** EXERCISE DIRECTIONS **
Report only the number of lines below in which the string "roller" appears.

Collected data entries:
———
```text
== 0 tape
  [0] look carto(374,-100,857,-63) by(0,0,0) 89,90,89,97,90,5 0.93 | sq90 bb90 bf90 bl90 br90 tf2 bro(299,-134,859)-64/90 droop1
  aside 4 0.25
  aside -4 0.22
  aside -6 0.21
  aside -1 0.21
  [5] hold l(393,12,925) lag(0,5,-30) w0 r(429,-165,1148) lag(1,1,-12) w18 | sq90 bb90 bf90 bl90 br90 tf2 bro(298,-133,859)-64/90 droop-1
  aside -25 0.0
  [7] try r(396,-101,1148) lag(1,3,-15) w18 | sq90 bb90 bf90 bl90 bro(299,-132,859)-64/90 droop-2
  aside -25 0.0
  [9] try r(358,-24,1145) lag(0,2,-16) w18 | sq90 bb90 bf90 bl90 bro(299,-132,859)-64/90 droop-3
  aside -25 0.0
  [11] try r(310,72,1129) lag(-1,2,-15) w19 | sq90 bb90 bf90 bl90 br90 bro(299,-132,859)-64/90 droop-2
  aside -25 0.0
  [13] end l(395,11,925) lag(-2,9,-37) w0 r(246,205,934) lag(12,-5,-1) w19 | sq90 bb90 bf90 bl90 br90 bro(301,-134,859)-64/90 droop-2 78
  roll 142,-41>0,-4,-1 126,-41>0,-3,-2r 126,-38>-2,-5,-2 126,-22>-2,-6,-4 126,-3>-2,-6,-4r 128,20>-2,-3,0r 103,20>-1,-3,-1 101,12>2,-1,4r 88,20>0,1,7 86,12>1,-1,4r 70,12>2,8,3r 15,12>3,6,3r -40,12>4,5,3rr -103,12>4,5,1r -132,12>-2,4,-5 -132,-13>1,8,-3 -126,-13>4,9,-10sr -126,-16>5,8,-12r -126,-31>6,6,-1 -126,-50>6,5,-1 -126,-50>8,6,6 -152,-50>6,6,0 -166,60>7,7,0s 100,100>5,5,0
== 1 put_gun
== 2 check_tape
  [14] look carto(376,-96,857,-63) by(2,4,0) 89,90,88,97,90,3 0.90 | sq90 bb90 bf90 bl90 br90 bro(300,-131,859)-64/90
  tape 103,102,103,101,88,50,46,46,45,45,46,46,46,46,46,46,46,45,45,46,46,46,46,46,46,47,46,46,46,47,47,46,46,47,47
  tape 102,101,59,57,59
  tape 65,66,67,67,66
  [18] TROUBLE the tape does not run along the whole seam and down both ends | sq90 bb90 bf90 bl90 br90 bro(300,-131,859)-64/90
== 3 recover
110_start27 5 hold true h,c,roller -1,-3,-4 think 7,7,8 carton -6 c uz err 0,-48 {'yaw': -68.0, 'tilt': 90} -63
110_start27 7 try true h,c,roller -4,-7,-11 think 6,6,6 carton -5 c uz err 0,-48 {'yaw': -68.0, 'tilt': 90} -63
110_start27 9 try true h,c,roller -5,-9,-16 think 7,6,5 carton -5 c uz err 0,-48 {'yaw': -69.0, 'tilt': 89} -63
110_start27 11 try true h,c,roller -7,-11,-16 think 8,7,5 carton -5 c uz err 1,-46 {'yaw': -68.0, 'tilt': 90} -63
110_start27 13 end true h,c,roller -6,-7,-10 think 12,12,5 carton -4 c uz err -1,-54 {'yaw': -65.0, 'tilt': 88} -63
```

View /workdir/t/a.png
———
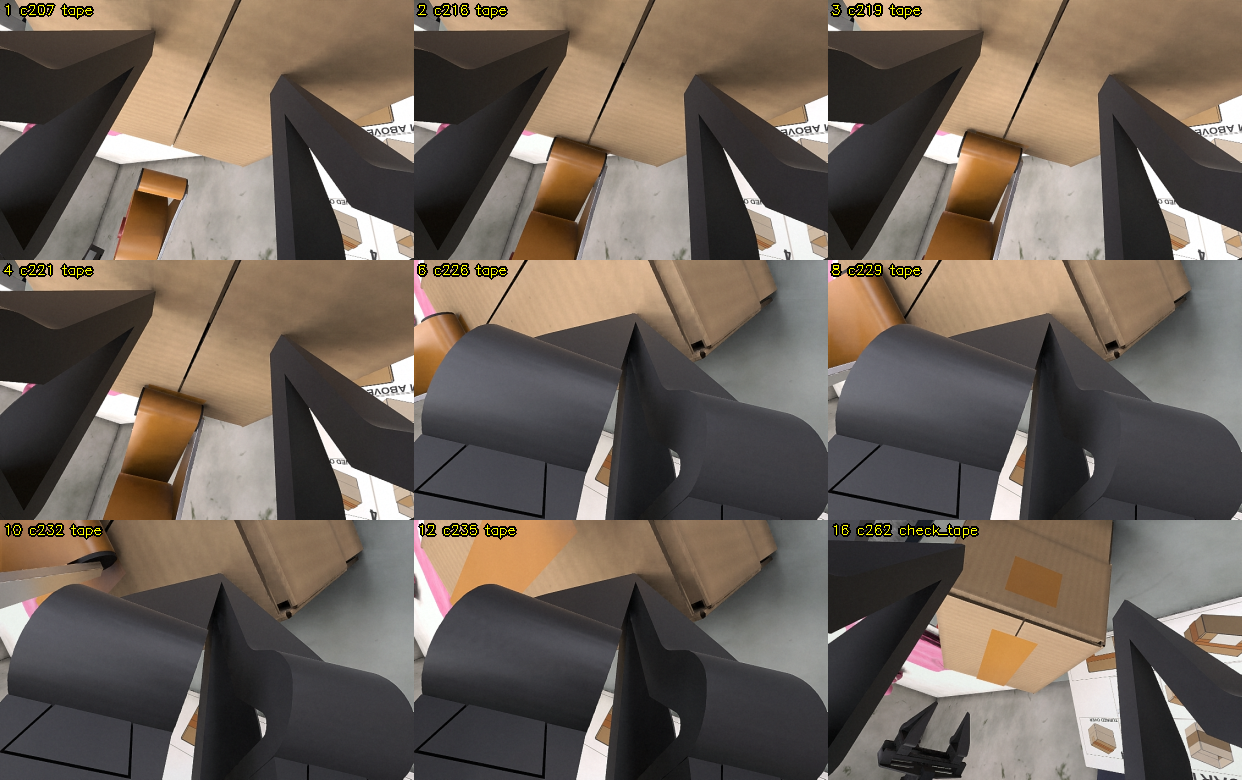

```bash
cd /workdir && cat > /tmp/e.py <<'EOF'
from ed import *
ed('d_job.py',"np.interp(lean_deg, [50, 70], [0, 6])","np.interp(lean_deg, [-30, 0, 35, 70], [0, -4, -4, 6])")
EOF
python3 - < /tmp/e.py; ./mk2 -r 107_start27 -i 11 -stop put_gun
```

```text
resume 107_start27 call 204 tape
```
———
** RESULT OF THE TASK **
5